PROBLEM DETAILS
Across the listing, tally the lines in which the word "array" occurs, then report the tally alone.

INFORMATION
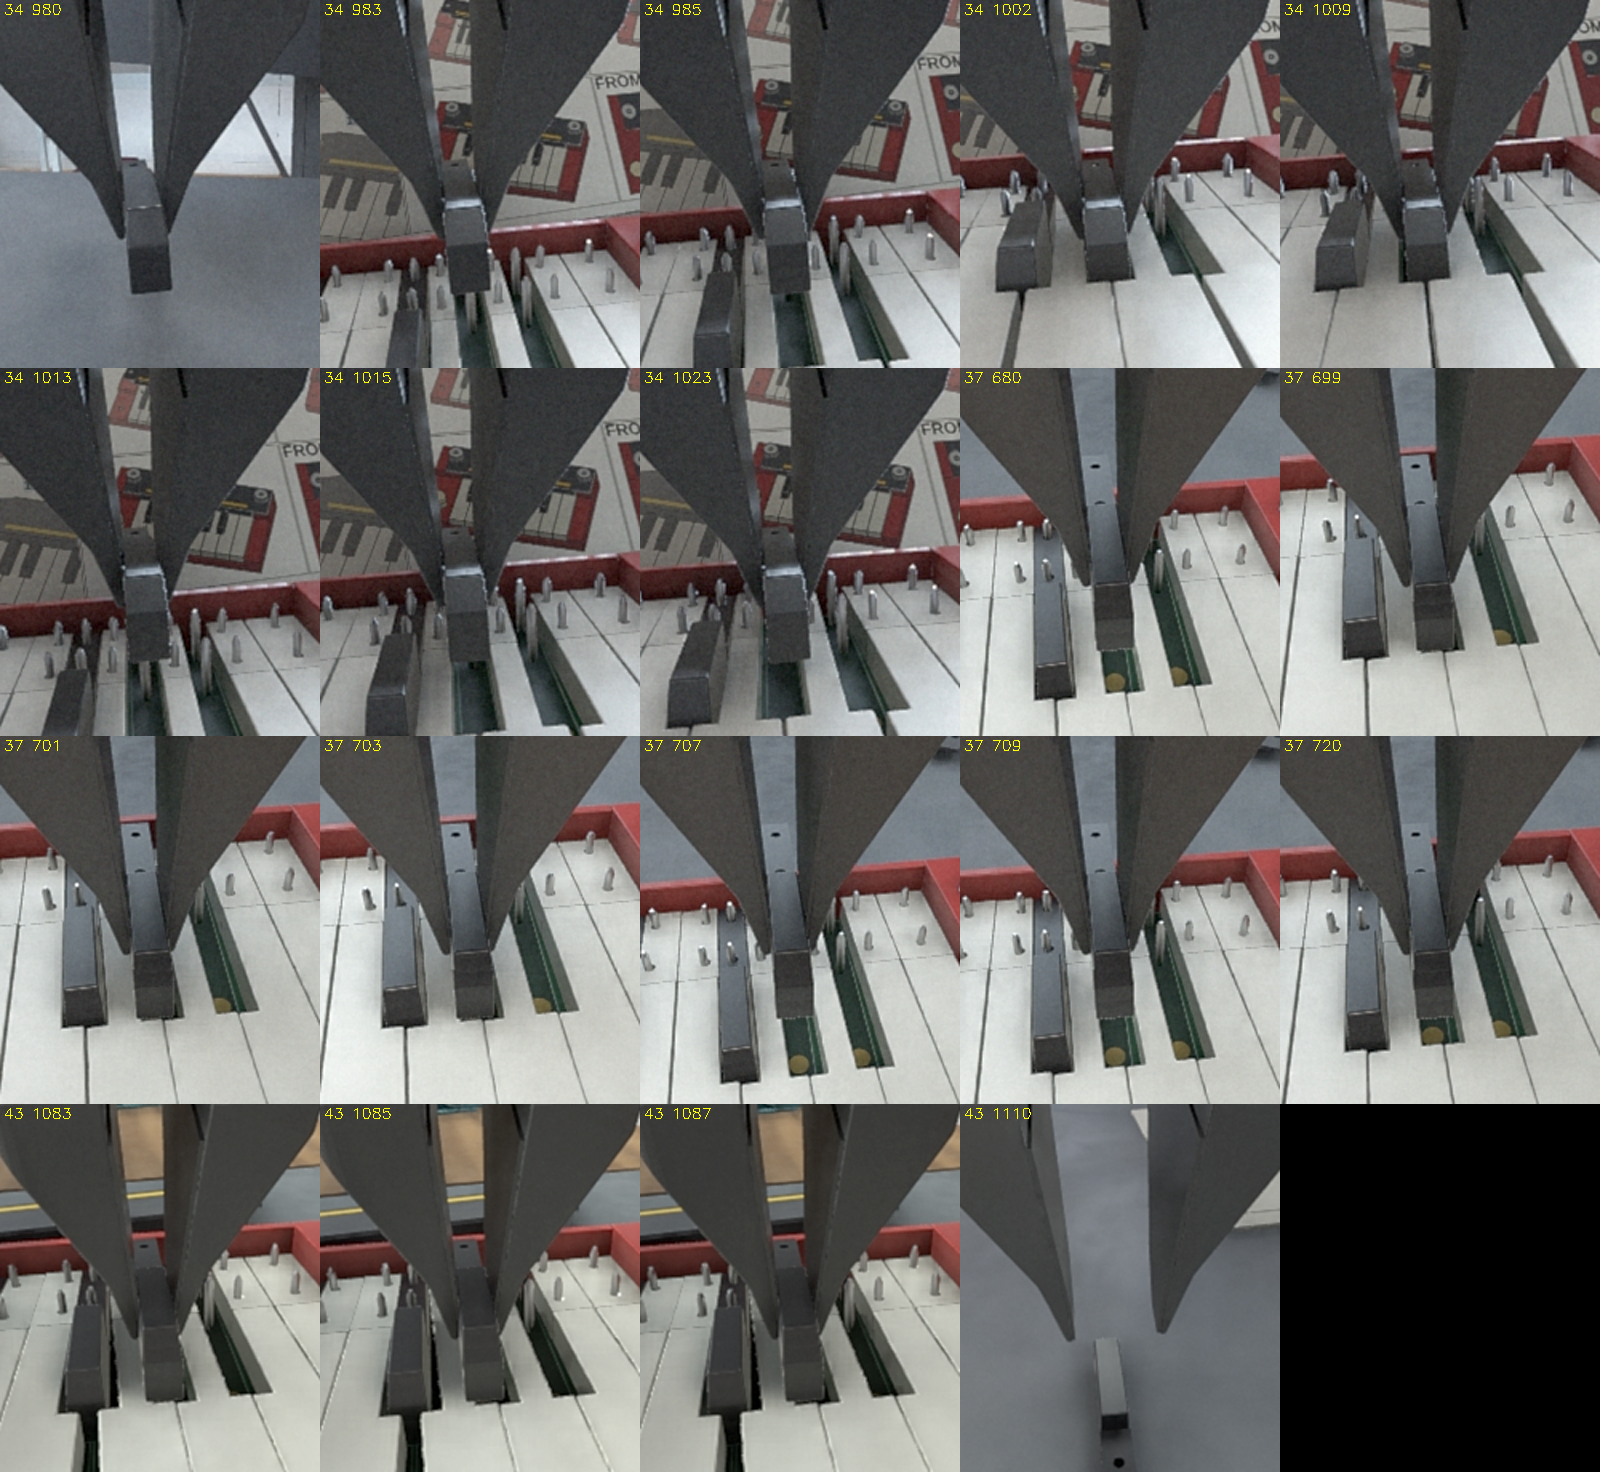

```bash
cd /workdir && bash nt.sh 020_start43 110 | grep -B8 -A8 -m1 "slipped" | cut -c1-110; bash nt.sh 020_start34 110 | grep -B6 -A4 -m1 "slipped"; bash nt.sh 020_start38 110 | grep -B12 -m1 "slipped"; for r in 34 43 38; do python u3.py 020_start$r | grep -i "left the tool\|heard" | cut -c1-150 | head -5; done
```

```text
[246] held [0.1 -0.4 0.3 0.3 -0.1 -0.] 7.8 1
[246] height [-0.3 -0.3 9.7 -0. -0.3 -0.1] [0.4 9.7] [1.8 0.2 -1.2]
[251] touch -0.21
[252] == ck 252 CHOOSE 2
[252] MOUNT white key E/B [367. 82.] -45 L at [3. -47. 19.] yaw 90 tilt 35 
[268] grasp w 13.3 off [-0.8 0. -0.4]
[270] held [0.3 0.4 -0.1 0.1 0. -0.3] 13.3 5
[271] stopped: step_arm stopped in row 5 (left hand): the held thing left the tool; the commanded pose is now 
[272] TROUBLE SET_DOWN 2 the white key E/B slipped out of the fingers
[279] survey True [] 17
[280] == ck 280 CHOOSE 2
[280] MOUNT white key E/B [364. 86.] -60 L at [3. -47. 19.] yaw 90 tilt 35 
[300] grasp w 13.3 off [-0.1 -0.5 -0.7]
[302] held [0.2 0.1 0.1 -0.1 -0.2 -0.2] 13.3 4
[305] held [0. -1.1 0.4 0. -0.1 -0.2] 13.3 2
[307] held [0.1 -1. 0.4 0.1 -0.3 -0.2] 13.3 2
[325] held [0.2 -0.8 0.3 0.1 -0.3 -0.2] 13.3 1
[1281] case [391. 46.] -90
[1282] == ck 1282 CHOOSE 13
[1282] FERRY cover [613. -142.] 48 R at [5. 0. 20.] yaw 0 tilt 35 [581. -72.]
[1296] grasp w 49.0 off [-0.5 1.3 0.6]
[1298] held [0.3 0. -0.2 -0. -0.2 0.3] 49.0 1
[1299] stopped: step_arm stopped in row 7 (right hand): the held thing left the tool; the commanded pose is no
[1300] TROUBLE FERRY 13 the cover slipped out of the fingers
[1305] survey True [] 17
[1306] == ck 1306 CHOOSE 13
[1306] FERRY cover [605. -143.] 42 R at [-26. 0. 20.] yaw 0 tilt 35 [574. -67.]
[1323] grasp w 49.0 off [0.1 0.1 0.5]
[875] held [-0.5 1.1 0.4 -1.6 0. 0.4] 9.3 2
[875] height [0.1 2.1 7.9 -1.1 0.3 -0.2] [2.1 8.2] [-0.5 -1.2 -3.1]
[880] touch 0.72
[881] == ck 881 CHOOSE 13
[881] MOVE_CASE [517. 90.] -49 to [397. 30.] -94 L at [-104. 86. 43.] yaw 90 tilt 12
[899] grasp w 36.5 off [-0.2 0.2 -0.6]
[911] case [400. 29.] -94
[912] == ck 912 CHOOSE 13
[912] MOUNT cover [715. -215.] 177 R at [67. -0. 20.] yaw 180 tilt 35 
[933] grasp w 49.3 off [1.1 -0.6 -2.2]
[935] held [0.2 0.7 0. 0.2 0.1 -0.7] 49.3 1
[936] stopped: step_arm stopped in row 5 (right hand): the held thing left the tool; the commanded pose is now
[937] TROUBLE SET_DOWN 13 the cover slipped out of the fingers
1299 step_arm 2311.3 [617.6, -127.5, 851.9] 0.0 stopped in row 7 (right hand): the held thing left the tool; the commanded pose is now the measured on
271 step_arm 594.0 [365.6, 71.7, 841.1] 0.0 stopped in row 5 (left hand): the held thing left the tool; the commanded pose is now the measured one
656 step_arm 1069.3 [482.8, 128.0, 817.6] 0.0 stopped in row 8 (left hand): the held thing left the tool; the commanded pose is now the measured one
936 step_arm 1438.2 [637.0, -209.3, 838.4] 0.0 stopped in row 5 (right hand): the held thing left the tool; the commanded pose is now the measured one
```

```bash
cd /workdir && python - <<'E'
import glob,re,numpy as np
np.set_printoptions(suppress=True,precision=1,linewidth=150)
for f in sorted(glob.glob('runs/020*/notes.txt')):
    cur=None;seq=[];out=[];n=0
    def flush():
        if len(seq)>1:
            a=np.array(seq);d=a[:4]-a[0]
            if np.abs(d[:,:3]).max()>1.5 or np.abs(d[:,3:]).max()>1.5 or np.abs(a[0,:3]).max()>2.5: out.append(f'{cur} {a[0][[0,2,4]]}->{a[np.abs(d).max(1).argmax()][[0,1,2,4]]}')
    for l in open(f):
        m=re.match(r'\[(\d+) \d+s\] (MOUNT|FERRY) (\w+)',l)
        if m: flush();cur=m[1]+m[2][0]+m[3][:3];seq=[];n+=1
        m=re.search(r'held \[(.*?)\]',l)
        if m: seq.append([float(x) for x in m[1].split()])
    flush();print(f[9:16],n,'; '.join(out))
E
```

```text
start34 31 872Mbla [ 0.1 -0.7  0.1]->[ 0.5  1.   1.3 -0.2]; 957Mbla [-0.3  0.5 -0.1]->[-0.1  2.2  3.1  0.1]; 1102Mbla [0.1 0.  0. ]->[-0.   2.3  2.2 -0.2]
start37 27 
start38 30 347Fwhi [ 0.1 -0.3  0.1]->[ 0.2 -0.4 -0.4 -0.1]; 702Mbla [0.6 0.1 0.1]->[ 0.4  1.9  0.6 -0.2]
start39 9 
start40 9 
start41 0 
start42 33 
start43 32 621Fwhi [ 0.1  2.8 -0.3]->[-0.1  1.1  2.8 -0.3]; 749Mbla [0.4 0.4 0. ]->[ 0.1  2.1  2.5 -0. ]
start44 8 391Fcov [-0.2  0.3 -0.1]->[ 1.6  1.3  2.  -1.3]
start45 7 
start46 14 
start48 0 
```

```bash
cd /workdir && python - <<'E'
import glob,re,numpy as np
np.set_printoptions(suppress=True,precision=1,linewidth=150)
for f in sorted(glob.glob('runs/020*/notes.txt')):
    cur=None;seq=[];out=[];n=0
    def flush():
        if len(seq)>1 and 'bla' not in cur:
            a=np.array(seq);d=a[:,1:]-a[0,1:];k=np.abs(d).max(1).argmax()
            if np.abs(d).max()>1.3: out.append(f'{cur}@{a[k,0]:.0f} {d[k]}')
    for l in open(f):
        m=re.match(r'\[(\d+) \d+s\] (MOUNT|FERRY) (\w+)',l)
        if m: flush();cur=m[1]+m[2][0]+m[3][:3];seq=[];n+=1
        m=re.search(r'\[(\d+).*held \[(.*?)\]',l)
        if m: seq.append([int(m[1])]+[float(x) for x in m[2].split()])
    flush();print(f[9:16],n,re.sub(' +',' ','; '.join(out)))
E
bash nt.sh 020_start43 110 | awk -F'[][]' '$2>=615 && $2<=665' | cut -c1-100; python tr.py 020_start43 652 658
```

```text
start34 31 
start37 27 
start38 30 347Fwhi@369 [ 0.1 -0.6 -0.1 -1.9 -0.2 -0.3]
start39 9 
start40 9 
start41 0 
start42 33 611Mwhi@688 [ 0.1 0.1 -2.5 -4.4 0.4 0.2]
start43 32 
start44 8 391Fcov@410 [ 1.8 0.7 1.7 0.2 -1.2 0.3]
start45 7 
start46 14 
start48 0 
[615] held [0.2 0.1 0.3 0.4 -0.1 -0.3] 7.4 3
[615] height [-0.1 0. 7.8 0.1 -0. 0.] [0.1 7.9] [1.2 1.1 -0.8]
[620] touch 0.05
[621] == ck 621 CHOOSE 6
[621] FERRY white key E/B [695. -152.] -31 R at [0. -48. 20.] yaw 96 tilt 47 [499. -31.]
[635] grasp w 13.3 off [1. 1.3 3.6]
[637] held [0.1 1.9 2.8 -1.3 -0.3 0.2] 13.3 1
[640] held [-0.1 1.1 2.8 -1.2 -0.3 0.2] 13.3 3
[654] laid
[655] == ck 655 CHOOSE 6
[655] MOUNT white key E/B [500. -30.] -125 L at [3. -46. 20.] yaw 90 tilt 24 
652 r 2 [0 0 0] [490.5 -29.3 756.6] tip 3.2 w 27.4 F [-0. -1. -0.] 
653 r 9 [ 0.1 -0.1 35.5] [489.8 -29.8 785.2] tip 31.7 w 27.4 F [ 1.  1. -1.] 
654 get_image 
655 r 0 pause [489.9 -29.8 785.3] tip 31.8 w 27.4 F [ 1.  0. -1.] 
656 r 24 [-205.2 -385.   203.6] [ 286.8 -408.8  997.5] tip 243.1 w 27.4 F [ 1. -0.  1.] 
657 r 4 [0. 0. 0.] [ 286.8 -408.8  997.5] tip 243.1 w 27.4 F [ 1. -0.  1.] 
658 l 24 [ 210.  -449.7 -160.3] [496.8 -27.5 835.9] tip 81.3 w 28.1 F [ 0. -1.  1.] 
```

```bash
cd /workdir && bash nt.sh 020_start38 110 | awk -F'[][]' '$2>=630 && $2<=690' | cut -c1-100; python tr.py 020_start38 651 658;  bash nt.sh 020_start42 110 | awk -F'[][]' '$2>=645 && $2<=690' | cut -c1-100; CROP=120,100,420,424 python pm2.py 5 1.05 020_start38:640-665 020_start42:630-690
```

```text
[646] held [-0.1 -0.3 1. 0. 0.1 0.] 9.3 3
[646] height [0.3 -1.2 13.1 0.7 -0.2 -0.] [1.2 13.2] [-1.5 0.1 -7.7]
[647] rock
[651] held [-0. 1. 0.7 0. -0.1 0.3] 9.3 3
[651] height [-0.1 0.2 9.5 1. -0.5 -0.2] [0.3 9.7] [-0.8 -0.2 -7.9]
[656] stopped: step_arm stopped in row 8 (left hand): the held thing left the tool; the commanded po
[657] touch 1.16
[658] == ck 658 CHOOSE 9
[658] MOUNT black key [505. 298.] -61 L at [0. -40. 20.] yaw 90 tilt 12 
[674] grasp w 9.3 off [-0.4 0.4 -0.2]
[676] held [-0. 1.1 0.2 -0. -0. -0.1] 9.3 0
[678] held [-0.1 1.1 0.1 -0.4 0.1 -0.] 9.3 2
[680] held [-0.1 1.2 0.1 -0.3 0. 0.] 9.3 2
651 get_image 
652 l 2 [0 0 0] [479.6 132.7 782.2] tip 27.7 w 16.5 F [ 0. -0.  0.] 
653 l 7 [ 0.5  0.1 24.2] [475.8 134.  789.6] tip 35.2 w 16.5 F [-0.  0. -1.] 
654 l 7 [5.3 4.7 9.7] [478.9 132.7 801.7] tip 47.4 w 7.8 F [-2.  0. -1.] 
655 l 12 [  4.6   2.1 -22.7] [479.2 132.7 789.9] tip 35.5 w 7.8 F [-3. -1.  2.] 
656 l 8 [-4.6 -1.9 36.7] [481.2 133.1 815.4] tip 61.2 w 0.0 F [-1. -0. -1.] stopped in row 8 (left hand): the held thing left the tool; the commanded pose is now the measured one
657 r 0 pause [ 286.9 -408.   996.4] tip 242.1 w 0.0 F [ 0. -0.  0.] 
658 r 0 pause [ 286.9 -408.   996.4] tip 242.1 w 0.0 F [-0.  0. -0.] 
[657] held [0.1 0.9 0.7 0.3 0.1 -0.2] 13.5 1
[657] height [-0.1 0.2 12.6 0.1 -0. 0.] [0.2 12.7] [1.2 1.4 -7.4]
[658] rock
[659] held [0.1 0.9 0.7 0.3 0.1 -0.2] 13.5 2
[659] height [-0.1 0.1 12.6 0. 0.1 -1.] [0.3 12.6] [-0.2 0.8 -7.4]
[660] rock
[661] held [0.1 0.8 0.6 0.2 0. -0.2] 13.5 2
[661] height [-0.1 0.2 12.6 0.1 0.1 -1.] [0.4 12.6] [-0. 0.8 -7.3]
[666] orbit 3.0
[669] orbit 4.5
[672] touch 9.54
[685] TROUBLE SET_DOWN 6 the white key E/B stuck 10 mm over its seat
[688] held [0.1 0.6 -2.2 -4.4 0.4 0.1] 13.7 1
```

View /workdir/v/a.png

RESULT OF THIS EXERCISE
2